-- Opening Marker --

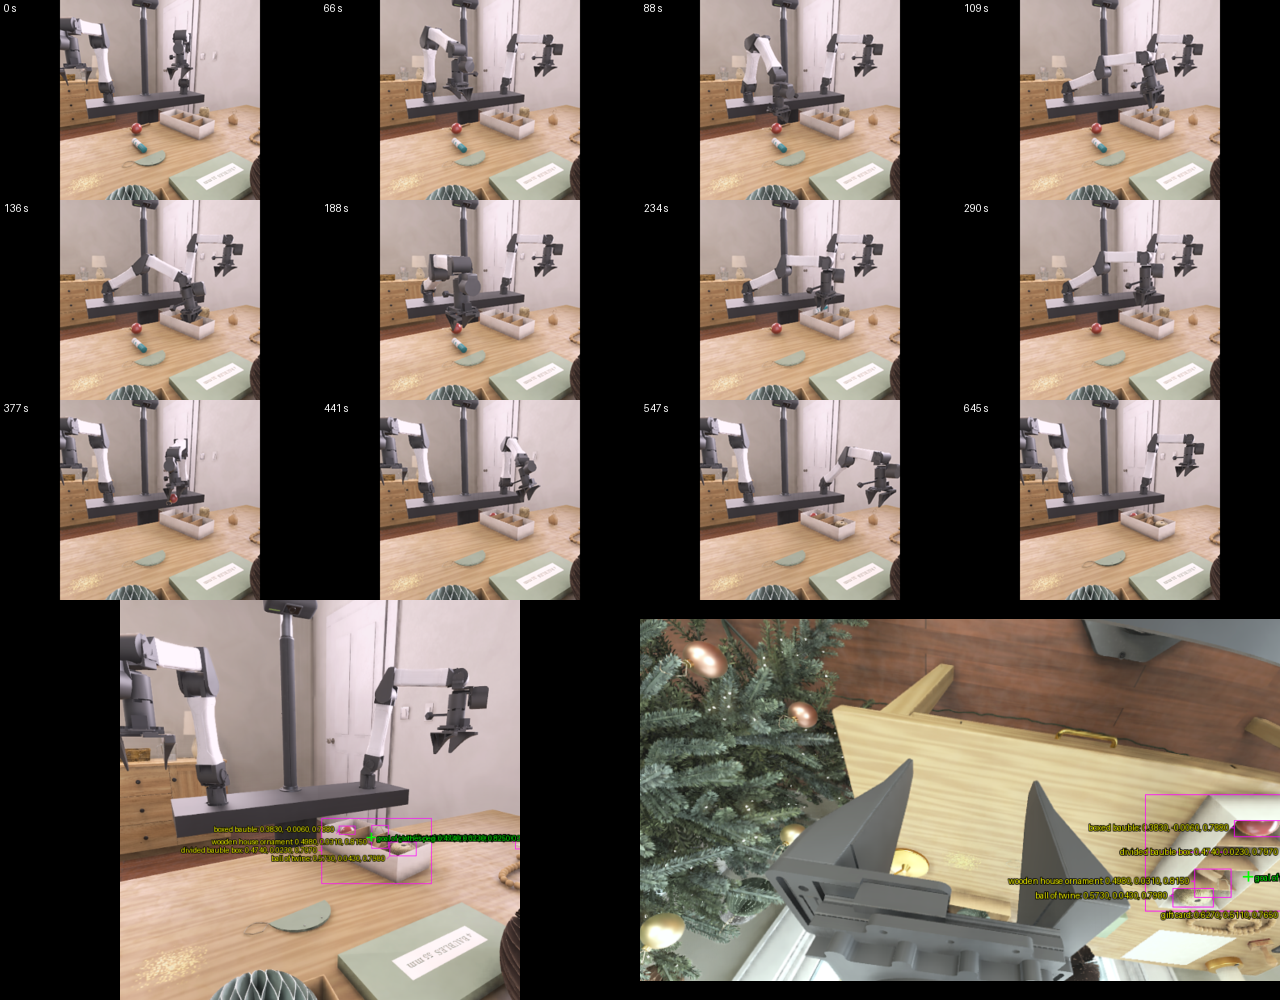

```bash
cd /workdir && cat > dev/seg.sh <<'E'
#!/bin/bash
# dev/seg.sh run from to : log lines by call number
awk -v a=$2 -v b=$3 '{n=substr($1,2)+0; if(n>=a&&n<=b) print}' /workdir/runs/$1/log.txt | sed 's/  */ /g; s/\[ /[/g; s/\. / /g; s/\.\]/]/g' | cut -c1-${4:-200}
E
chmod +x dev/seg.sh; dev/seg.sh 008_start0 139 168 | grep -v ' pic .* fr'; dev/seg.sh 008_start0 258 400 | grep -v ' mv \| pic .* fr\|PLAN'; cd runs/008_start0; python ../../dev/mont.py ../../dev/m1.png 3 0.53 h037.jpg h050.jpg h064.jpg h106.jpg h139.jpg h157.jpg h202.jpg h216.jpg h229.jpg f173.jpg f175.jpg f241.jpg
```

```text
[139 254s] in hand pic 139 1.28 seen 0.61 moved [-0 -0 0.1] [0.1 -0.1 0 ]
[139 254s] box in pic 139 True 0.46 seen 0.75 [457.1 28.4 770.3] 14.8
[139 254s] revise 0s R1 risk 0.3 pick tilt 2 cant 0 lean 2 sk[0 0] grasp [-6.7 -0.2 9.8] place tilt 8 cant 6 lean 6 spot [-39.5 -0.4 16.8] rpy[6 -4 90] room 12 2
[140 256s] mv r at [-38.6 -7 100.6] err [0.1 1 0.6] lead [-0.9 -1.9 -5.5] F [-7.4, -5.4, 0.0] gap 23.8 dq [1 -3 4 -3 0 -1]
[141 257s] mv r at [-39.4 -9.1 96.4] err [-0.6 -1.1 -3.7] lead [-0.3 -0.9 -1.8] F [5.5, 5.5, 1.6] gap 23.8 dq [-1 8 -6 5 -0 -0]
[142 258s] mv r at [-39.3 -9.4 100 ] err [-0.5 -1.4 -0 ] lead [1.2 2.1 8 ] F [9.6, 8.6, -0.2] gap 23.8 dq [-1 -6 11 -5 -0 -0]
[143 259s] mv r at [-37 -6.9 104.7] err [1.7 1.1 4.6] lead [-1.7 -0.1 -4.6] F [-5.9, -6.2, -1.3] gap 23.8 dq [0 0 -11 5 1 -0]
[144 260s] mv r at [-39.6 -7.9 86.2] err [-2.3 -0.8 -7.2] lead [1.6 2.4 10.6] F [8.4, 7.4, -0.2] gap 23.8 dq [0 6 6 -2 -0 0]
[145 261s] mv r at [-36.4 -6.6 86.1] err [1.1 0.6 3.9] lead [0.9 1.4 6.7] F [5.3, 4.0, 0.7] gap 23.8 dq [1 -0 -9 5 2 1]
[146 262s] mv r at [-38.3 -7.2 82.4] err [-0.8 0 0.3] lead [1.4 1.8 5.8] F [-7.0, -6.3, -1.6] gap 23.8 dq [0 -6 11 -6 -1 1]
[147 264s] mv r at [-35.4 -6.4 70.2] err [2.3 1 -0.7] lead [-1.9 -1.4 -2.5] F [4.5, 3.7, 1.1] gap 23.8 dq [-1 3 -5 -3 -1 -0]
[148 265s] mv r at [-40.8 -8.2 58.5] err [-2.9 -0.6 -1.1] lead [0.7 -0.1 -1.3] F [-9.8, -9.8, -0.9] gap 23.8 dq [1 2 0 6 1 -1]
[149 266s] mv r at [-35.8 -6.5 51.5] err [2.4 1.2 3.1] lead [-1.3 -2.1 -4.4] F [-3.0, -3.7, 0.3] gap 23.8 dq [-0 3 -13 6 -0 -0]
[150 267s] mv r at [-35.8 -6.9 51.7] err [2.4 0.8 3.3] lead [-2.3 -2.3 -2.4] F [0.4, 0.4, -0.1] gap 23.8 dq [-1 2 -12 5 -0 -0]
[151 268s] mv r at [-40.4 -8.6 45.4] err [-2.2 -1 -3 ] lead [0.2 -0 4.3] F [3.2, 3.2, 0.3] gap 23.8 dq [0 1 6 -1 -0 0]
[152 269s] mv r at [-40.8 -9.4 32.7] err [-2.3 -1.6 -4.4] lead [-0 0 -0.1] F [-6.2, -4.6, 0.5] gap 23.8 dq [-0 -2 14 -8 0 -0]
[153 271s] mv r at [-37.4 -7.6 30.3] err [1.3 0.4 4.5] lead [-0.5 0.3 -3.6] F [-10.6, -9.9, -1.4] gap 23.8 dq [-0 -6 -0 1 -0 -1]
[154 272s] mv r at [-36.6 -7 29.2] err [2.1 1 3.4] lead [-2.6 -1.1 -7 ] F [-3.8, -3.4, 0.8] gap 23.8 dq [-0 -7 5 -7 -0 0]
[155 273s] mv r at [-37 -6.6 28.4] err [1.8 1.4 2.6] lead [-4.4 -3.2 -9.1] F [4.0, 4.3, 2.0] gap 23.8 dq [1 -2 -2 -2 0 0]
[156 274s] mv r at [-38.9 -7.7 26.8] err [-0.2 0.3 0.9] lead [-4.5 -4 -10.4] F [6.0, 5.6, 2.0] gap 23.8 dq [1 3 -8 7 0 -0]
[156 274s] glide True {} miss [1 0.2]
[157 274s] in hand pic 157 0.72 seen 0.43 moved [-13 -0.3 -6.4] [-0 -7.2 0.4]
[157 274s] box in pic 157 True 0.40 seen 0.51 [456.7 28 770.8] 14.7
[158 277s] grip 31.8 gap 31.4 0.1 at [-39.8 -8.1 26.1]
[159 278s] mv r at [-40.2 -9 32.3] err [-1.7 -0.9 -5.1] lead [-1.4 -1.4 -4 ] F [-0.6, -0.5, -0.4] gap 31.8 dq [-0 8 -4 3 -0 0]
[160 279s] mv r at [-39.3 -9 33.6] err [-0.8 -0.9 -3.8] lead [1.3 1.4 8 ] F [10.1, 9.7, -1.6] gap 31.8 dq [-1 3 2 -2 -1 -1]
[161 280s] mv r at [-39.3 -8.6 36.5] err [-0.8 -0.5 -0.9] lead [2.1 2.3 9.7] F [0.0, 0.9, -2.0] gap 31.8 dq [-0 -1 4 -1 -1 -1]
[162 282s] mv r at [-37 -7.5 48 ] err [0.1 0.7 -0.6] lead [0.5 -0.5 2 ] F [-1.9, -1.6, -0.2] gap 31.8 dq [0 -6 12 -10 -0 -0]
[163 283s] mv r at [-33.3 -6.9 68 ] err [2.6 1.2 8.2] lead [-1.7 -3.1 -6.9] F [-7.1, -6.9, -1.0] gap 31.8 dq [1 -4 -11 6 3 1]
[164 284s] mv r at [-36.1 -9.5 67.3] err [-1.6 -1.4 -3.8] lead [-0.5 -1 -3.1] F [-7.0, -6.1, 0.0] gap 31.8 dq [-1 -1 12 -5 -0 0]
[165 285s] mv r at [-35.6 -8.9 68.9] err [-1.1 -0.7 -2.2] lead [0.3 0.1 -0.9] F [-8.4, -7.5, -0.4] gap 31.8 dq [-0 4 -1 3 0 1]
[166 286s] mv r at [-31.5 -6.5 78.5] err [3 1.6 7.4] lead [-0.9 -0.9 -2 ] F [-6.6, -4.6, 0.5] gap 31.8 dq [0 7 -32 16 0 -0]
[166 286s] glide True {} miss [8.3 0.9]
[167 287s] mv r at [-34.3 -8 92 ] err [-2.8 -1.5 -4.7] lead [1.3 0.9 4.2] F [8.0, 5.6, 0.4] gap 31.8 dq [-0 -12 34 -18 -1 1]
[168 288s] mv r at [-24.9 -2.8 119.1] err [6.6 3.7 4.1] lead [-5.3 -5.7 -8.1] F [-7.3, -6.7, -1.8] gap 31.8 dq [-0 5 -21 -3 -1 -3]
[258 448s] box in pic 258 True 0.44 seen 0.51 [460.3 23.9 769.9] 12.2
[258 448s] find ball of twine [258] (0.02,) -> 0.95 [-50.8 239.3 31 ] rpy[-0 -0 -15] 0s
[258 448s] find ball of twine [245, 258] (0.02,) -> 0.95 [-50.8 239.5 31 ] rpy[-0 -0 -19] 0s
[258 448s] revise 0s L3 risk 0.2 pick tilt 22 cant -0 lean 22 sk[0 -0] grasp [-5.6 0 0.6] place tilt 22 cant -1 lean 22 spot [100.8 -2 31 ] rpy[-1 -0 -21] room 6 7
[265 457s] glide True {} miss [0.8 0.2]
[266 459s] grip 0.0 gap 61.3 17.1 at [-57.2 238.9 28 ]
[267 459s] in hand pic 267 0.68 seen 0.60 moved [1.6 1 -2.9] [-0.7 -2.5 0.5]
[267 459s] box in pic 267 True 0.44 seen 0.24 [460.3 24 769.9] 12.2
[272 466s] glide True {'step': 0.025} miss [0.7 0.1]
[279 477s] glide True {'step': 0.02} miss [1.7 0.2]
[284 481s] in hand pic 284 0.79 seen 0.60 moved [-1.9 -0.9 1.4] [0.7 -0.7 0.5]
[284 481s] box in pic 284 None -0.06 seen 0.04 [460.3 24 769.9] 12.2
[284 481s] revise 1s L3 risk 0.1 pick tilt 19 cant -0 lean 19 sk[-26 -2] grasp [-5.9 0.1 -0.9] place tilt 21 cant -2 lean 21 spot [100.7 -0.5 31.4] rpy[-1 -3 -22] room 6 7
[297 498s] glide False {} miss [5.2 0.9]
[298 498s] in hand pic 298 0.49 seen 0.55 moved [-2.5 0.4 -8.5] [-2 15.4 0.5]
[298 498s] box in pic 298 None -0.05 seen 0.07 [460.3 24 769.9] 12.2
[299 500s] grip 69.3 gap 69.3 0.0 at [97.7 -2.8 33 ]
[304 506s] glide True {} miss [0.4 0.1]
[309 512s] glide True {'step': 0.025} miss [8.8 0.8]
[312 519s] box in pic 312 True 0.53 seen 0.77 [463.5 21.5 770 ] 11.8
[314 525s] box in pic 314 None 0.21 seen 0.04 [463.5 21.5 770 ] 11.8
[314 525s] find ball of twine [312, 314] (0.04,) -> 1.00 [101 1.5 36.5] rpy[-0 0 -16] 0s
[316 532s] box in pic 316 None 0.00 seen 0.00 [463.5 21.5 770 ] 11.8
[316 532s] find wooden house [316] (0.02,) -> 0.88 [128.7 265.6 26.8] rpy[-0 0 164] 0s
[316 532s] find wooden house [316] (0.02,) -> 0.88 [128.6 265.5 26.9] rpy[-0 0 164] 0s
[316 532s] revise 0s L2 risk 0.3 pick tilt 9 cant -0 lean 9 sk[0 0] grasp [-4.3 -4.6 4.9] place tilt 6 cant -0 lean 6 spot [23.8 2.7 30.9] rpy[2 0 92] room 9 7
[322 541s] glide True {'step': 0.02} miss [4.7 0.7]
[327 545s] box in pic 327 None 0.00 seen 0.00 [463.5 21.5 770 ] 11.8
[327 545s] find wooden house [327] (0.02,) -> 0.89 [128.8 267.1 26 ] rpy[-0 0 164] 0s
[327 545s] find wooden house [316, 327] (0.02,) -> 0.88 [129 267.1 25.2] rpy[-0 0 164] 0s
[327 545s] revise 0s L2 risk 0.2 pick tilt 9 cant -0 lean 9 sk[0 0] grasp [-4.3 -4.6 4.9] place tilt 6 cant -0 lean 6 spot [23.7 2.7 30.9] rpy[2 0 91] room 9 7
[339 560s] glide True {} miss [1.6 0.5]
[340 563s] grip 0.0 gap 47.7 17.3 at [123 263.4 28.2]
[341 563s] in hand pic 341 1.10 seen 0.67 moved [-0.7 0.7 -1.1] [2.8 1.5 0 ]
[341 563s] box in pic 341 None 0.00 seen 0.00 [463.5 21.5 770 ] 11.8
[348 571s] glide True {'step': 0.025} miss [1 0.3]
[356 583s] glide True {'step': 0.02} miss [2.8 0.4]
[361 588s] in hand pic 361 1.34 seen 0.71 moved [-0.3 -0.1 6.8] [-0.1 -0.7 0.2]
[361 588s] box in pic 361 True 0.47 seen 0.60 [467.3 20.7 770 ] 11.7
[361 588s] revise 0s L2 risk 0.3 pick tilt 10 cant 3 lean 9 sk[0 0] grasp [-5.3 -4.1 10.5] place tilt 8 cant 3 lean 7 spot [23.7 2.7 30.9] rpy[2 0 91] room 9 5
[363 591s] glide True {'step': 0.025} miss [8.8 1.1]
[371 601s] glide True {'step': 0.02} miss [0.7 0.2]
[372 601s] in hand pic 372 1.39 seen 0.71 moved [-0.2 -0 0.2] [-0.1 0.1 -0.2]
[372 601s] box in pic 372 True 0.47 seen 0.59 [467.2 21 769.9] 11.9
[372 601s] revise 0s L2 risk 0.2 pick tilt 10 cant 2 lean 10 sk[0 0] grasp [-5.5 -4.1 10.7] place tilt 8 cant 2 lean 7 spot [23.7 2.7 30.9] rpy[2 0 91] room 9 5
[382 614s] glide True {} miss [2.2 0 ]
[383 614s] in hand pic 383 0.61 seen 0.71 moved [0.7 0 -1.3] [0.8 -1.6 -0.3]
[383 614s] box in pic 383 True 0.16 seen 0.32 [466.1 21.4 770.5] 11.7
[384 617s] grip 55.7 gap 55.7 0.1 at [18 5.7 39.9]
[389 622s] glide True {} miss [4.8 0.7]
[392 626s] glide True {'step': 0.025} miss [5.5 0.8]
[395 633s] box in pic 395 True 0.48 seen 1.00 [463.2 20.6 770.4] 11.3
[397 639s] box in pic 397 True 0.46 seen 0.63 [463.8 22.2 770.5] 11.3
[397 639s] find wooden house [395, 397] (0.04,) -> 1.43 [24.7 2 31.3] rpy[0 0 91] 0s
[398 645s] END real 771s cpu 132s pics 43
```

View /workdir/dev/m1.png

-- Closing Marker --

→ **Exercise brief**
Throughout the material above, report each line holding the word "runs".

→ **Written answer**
awk -v a=$2 -v b=$3 '{n=substr($1,2)+0; if(n>=a&&n<=b) print}' /workdir/runs/$1/log.txt | sed 's/  */ /g; s/\[ /[/g; s/\. / /g; s/\.\]/]/g' | cut -c1-${4:-200}
chmod +x dev/seg.sh; dev/seg.sh 008_start0 139 168 | grep -v ' pic .* fr'; dev/seg.sh 008_start0 258 400 | grep -v ' mv \| pic .* fr\|PLAN'; cd runs/008_start0; python ../../dev/mont.py ../../dev/m1.png 3 0.53 h037.jpg h050.jpg h064.jpg h106.jpg h139.jpg h157.jpg h202.jpg h216.jpg h229.jpg f173.jpg f175.jpg f241.jpg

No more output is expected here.